RT wurde 2005 unter dem Namen Russia Today gegründet, um ein ausländisches Publikum mit Nachrichten aus Russland zu beliefern. Schon bald habe man bemerkt, dass die Nachfrage dafür im Westen sehr beschränkt war, schreibt der Außendienst des Europaparlaments in einer Analyse. Statt­dessen habe man festgestellt, »dass es eine Vielzahl potentieller Zuschauer gab, die negative Nachrichten über den Zustand des Westens konsumieren wollten«.
Als Zielgruppen der russischen Propaganda definiert dieser Bericht vor ­allem Anhänger von links- oder rechtsextremen Parteien. Letztere »konsumieren bereitwillig Nachrichten, in denen die EU als Instanz dargestellt wird, die aktiv moralischen Verfall fördert und Europas christliche Werte vernachlässigt«. Am linken Rand solle Russlands Nachrichtensystem »anti-amerikanische Gefühle nähren sowie die Darstellung untermauern, die EU sei ein unterwürfiger Partner oder eine Marionette von Washington«.
Die Debatte im Parlament zeichnete dieses Bild in gewisser Weise nach. Der spanische Abgeordnete Javier Couso Permuy (Vereinigte Linke) bezeichnete den Bericht des Parlaments als »irre« und »gefährlich«. Er fördere die »antirussische Paranoia« und sei ein »Angriff auf die Informationsfreiheit«.
Ähnlich argumentierte der Franzose Jean-Luc Schaffhauser vom rechtsex­tremen Front National (FN). »Der Bericht ist eine Farce«, echauffierte sich Schaffhauser im Parlament. Der Franzose, der als Mittelsmann des FN für einen Kredit in Höhe von neun Millionen Euro aus Töpfen der Russischen Föderation fungiert haben soll, setzt sich aktiv für eine Annäherung Europas an Russland ein. Die russische Berichterstattung stütze sich auf »Fakten unserer Außenpolitik«, erklärte er seinen Kollegen in Straßburg. Demgegenüber stelle das Parlament »die lügnerische europäische Propaganda als wahr« dar.
In der dennoch von einer Mehrheit getragenen Resolution fordert das Parlament, die Zahl der Mitglieder der winzigen East Stratcom Task Force zu erhöhen, ihr ein eigenes Budget zukommen zu lassen sowie den auf die EU und sechs frühere Sowjetrepubliken beschränkten Arbeitsbereich zu erweitern.
»Neben der Enthüllung von Falsch­informationen sollte die Spezialeinheit vor allem ein Netzwerk schaffen, in dem alle Mitgliedstaaten zusammenarbeiten«, forderte Anna Fotyga. Doch die Mitgliedsstaaten  weigerten sich, dem Wunsch des Parlaments nachzukommen und entschieden sich dagegen, die Task Force auszubauen.

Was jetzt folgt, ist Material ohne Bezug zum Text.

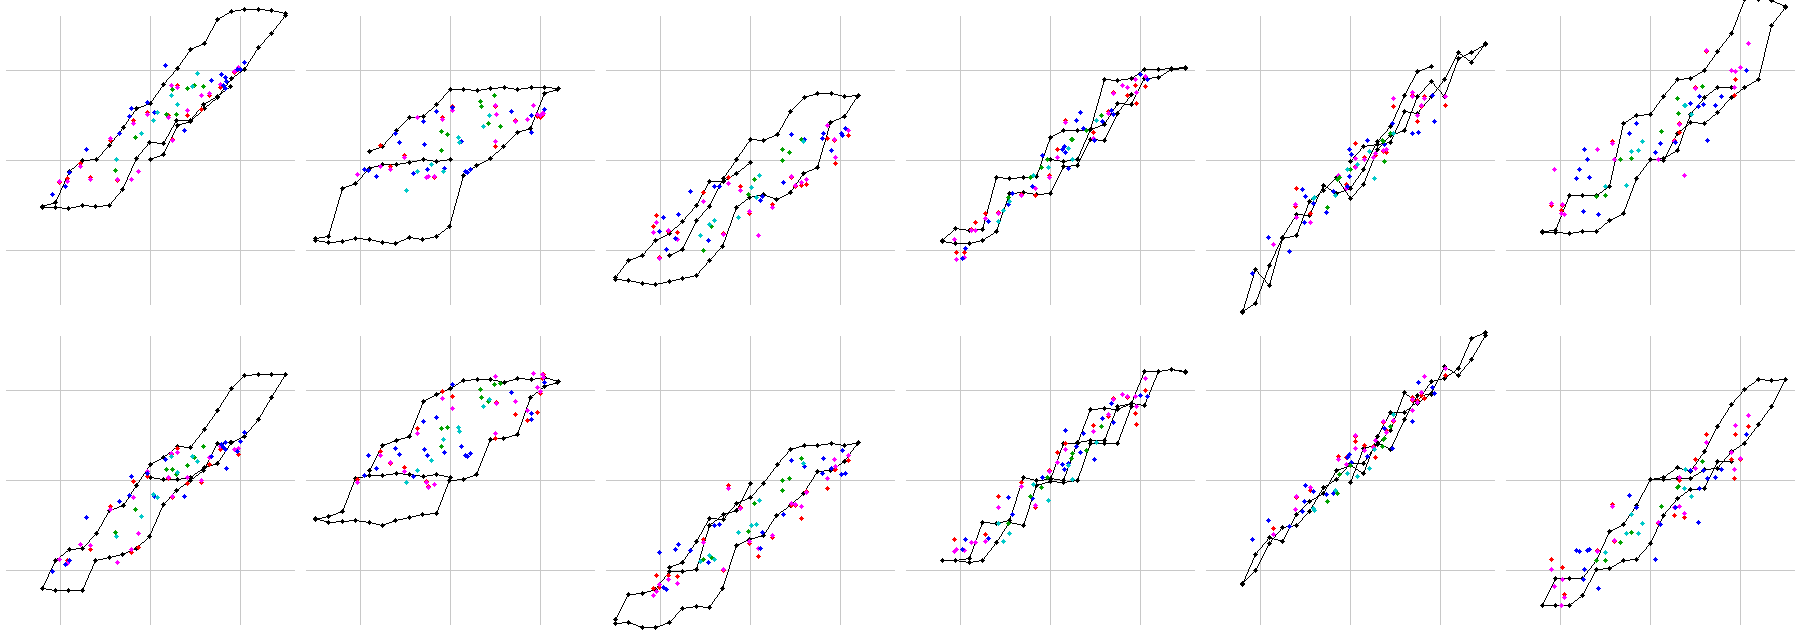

Die Tschechische Republik beschloss indessen, auf nationaler Ebene zu reagieren. Seit dem ersten Januar gibt es im Prager Innenministerium eine Antidesinformationseinheit, die Falschinformationen aufspüren und ihnen die Sicht der Regierung gegenüberstellen soll. Mit 20 Spezialisten zählt sie immerhin fast doppelt so viele Mitarbeiter wie die Task Force der EU.